Dear Father:-- You needn’t worry any more, because I’m all right now. The doctor let me go to classes today, and I am feeling almost as well as usual. I still am feeling pretty stuffed up, but coming fine. I surely was lucky not to have been worse. Some fellows who were taken sick before I was are still in bed, and liable to be for some time. I was only in bed from Monday afternoon to Thursday noon, while several right in the same dorm have been there a week. One freshman has died, and I don’t know how many soldiers. Chapel has been cut out, the movies closed, and Dartmouth Night which was to be held next Monday to celebrate the college’s 150th birthday has been cancelled. I was going to ask you to try your hardest to be here and see the fun, but nothing is going to happen. The epidemic has killed what little college life there was. I have not been examined yet and shall not be until I stop coughing and sneezing, and can see and hear better. The doctors have been so busy with the “influence” as it is called here (influenza) that not much examining has been done. There are only about eight doctors in town and it takes some time to care for one hundred cases in the hospital, one hundred twenty five in the Gym, and probably one hundred fifty in the different dorms. I understand, however, that the exam is strict and that only fifty percent are passing.

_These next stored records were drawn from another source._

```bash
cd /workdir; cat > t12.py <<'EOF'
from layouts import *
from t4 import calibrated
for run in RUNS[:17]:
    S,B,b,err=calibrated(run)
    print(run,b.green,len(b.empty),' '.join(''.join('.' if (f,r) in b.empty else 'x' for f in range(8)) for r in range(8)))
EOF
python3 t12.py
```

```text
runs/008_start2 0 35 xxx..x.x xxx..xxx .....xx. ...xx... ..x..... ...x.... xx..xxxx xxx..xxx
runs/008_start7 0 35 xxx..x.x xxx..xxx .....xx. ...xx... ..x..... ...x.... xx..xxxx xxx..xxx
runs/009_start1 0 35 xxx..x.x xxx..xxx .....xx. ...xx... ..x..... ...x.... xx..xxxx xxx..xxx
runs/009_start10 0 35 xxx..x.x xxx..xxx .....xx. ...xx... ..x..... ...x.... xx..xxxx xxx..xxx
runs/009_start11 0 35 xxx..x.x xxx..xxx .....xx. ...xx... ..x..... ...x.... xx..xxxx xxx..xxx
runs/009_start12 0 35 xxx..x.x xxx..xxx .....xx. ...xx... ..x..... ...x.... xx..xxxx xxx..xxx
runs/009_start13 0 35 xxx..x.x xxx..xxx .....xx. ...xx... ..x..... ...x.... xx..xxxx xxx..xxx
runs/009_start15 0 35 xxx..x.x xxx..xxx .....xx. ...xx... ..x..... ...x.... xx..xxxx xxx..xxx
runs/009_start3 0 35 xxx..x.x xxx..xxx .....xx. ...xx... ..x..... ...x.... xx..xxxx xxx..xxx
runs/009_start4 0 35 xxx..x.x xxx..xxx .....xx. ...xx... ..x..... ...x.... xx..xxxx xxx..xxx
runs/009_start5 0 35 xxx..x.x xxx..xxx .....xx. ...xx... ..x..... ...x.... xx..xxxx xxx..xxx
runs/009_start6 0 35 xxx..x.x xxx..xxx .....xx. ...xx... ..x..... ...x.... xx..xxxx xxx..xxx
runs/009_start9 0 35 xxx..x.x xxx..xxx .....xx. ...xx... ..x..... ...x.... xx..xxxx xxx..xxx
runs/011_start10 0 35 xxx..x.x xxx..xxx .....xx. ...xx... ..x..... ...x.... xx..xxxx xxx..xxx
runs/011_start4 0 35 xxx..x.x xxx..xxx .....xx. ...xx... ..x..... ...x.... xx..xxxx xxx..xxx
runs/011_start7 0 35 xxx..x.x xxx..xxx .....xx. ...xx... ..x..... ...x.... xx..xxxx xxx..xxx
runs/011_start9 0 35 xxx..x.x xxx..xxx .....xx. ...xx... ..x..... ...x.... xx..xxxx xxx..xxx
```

This may be only rumor, for I don’t know anyone yet who has been turned down.

By mid October the flu was its most greedy—claiming at least a dozen lives each day in New Hampshire.

On days that the death toll was down by one, the Union would report that the epidemic was waning, only to have the optimism snuffed by a new flurry of fatalities.

But by October twenty fifth—with as much mystery and speed as it entered the state—the flu was on its way out of New Hampshire.

The Union newspaper reported that the flu had run out of steam.

...Monday of the coming week will see the closing ban on amusements lifted. Schools will reopen and all theatres and moving picture houses, soda fountains, and ice cream parlors will resume business. Fruit stores that have made a practice of opening on Sundays prior to the epidemic can re-open this coming Sunday for the sale of fruit only. Church services on week days may be resumed. Business meetings, lectures, lodge and social meetings can be held as well as political rallies. The reading room of the city library also will open. Pool, and billiard rooms, as well as bowling alleys and coffee houses will be permitted to reopen.

According to records at the Department of Commerce, two thousand people in New Hampshire died of flu in nineteen eighteen—compared to just one hundred forty five the year before.

Many also died of pneumonia that developed from the flu.

In all, over six hundred thousand Americans died from the Spanish flu—six times as many as died in World War One.

Dr. Kirkland says it’s uncertain whether the next pandemic will be as severe.

Vaccines, antivirals, and education could put a big dent in the flu’s might.

What is certain, she says, is that the next pandemic is not an if, but a when.